Was it her fault she was an orphan?

Did not having rich family connections mean she deserved to be treated like garbage?

But now she knew the cold, hard truth: being an orphan made you an easy target. No connections meant no one would have your back. Bullies don’t care about fair. They just care about who they can push around.

Ding!

Her phone buzzed in her pocket. She glanced down. Emory had sent her five thousand dollars via WhatsApp.

The whole scene at the office had to be all over the office gossip by now. Emory definitely knew Amelia had come after her.

Five thousand dollars for a slap. Nice, neat little transaction.

"I talked to Amelia, told her off. Go treat yourself," Emory added in a voice note right after.

Same old line, every single time. Treat yourself.

"Thank you, Mr. Kelly."

Sariah accepted the money. She’d earned it, putting up with all this garbage.

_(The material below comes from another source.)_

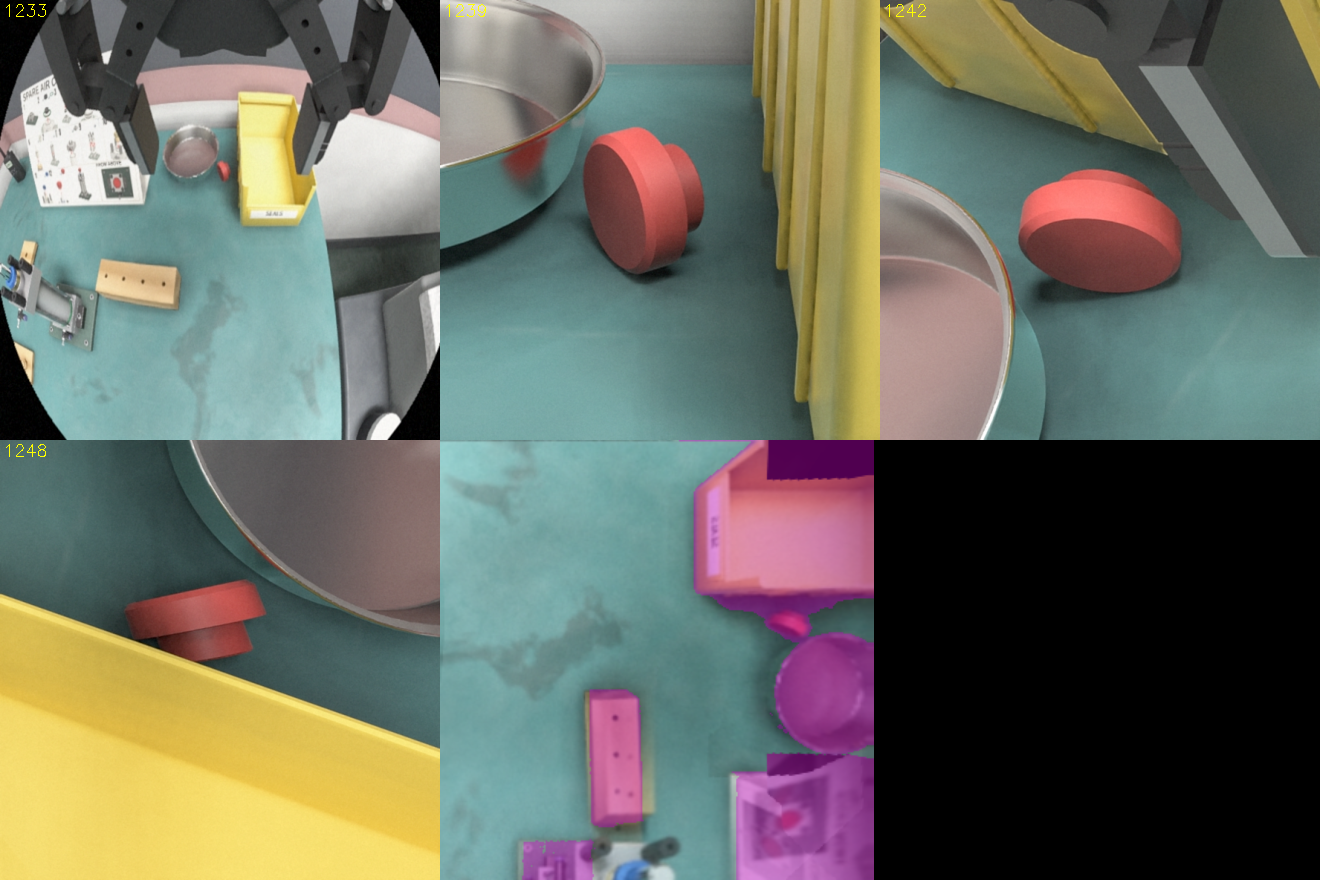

Staring at the chat screen, she couldn’t even name what she’d been hoping for. A little concern, maybe? A question asking if she was hurt after everything that’d happened? But there was nothing like that. Nothing at all.

She locked her phone and walked straight to HR to hand in her resignation. As an intern, the process was quick and painless.

Tomorrow was Thanksgiving. She was heading to Riverside Mansion to meet Mr. Sullivan.

If she could grab this opportunity, she could finally leave Georgetown for good.

She could finally escape Emory Kelly.

Chapter 4

After wiring fifty grand to her bank account, Sariah Allen stepped out of the office and headed straight for the big shopping mall downtown. Fifty thousand dollars was life-changing money for her. To Emory Kelly? It was basically pocket change.

"I'd like to see that bag, please." Sariah screwed up her courage and stepped into the luxury boutique.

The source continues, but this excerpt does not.